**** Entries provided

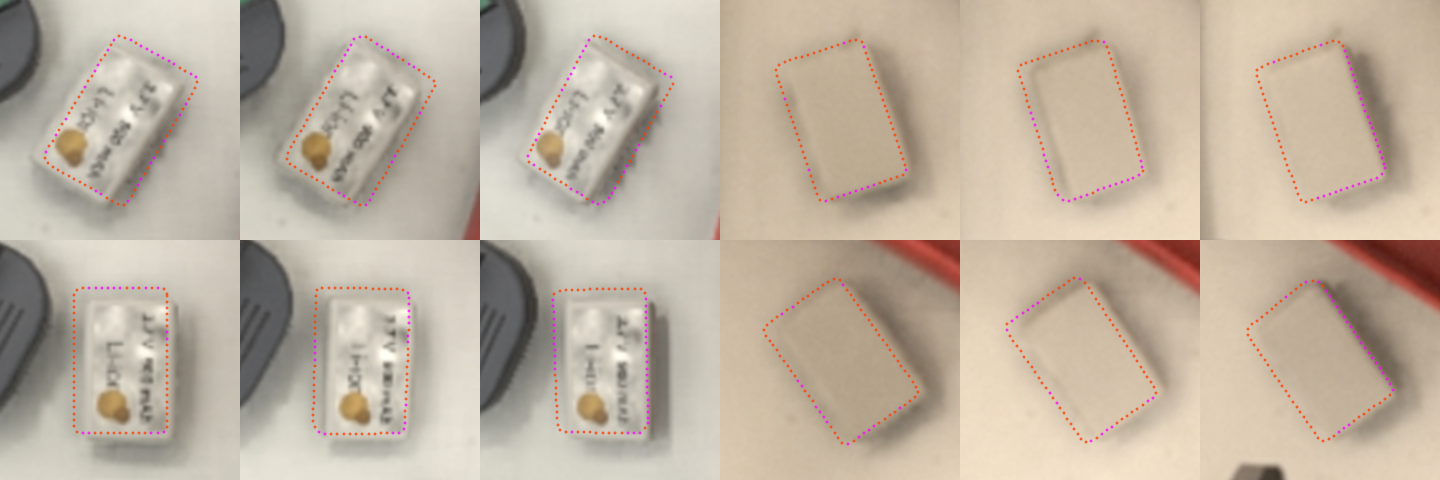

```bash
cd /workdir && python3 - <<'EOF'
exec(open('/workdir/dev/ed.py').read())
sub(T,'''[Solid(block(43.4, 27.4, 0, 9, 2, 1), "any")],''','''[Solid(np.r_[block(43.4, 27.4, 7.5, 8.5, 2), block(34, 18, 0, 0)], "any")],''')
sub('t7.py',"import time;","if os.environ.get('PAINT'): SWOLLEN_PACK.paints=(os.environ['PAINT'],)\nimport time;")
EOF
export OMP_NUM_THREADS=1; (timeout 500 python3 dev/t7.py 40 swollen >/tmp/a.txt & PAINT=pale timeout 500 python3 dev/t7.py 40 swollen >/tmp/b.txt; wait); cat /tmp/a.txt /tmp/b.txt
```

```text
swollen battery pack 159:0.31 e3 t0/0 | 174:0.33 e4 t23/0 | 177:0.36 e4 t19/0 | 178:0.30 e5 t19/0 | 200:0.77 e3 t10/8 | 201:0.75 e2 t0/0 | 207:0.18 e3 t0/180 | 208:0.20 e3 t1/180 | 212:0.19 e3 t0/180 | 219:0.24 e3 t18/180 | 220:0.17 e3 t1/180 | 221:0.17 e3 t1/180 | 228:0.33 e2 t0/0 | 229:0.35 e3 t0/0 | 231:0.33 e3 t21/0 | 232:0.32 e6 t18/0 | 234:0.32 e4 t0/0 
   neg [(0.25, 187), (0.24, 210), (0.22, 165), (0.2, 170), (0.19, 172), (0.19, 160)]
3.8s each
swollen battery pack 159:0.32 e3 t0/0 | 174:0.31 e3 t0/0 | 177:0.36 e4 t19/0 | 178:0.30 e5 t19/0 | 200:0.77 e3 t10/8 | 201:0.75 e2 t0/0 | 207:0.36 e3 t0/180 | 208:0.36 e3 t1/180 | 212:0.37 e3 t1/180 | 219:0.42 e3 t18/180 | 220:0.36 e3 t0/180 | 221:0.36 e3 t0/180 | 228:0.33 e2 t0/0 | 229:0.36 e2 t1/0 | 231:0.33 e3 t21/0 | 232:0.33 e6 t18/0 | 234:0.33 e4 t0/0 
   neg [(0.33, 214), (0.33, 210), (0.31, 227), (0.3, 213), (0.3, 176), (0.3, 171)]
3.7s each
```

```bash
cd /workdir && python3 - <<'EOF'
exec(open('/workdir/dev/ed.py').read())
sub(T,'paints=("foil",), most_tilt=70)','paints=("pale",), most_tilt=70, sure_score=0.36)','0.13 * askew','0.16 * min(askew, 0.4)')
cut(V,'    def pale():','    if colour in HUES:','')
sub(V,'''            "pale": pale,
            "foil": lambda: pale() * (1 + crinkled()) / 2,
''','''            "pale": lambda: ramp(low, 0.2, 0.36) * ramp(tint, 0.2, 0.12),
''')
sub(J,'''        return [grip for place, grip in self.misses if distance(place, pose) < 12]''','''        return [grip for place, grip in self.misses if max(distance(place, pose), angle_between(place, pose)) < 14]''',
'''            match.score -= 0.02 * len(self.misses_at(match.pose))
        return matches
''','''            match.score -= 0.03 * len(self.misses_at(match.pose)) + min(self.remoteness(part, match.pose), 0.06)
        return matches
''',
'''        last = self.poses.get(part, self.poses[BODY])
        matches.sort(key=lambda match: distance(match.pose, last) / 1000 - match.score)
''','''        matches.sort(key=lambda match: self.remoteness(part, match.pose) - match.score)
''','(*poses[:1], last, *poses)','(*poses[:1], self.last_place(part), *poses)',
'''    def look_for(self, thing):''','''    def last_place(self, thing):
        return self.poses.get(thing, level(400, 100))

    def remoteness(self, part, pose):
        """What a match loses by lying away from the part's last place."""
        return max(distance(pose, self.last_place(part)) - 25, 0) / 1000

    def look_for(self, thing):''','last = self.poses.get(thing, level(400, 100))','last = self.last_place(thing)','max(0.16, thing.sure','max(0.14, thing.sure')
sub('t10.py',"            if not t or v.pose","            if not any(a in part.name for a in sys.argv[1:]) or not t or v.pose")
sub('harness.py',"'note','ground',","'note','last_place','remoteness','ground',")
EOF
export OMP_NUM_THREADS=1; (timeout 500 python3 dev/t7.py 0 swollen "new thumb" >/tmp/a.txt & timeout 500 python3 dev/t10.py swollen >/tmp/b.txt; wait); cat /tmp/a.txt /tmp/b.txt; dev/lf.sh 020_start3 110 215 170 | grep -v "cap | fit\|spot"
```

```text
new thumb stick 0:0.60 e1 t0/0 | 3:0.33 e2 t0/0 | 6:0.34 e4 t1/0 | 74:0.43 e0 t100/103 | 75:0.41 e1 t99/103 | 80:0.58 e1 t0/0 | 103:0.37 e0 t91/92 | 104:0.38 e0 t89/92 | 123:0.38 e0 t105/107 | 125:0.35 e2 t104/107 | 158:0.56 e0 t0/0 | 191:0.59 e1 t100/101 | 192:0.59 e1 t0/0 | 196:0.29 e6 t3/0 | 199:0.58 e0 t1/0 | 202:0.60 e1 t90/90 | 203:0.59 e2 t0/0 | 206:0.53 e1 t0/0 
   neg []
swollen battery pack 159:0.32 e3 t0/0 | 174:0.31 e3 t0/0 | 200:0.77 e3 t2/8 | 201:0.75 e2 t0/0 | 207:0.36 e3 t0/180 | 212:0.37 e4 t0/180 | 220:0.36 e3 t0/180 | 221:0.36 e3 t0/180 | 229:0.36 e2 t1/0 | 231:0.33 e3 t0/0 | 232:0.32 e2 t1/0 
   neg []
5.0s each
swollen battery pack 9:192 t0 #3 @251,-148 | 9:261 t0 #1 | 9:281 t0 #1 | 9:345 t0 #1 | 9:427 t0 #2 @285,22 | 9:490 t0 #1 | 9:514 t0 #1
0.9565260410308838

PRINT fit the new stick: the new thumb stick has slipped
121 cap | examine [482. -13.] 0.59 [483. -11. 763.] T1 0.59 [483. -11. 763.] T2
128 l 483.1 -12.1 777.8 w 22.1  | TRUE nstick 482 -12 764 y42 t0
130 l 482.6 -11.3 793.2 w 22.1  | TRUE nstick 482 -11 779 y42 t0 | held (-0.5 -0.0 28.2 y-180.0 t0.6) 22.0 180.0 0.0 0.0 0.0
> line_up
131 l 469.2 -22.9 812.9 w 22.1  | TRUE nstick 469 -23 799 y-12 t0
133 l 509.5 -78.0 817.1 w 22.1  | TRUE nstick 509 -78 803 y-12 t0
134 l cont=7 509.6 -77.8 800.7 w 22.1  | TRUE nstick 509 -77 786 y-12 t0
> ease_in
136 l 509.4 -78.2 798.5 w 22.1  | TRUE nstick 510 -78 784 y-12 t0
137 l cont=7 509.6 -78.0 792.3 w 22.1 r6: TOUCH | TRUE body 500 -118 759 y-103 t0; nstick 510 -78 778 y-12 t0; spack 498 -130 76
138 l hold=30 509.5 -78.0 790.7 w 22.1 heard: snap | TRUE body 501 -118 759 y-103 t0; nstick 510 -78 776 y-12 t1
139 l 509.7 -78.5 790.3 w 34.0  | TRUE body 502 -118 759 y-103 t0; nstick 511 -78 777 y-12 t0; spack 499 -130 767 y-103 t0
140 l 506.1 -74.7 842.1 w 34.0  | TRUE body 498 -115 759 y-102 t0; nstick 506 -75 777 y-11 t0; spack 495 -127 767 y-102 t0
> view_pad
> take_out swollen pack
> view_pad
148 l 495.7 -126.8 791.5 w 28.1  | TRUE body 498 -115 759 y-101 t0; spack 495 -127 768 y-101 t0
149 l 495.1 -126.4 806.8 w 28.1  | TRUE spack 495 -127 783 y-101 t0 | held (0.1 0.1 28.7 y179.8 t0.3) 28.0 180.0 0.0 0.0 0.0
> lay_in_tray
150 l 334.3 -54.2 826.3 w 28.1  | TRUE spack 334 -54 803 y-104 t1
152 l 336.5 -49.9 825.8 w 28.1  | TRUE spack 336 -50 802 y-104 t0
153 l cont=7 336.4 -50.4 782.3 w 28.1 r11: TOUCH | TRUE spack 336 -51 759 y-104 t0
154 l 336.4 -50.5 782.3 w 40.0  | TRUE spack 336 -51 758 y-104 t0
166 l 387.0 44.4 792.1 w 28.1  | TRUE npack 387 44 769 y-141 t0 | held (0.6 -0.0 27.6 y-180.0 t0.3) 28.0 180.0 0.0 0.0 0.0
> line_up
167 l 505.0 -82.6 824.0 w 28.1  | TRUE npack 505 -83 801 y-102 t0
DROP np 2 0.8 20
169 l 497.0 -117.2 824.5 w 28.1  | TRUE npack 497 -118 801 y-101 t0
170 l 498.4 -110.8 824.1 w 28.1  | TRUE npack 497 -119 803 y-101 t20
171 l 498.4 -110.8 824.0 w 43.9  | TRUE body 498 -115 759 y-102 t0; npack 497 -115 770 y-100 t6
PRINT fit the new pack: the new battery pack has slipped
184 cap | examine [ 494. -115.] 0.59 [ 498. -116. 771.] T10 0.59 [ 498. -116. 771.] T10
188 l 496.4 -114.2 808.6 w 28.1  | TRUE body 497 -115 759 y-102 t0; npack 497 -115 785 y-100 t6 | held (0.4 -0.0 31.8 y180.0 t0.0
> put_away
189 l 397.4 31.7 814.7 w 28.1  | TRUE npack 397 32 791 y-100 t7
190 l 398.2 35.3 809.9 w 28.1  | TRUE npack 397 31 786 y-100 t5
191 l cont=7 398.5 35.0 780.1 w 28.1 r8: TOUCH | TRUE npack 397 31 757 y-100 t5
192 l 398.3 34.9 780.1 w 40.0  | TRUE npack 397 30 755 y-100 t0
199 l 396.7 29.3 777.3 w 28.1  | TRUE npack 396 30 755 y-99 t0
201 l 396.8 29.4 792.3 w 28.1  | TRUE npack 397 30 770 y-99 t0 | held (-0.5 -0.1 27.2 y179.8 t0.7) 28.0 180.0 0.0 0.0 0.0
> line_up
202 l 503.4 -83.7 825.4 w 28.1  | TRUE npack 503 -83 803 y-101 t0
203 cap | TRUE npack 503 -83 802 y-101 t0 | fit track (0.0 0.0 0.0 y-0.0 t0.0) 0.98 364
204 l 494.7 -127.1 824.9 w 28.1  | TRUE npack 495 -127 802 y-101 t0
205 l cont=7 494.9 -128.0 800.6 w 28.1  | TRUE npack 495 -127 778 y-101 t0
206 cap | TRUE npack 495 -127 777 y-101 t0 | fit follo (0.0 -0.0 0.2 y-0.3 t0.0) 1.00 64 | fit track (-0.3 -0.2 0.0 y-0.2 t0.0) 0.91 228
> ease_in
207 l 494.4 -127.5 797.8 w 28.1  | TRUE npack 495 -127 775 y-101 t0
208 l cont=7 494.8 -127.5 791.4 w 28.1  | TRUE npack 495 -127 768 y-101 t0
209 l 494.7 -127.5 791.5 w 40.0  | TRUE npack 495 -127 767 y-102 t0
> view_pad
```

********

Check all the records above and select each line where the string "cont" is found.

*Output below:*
134 l cont=7 509.6 -77.8 800.7 w 22.1  | TRUE nstick 509 -77 786 y-12 t0
137 l cont=7 509.6 -78.0 792.3 w 22.1 r6: TOUCH | TRUE body 500 -118 759 y-103 t0; nstick 510 -78 778 y-12 t0; spack 498 -130 76
153 l cont=7 336.4 -50.4 782.3 w 28.1 r11: TOUCH | TRUE spack 336 -51 759 y-104 t0
191 l cont=7 398.5 35.0 780.1 w 28.1 r8: TOUCH | TRUE npack 397 31 757 y-100 t5
205 l cont=7 494.9 -128.0 800.6 w 28.1  | TRUE npack 495 -127 778 y-101 t0
208 l cont=7 494.8 -127.5 791.4 w 28.1  | TRUE npack 495 -127 768 y-101 t0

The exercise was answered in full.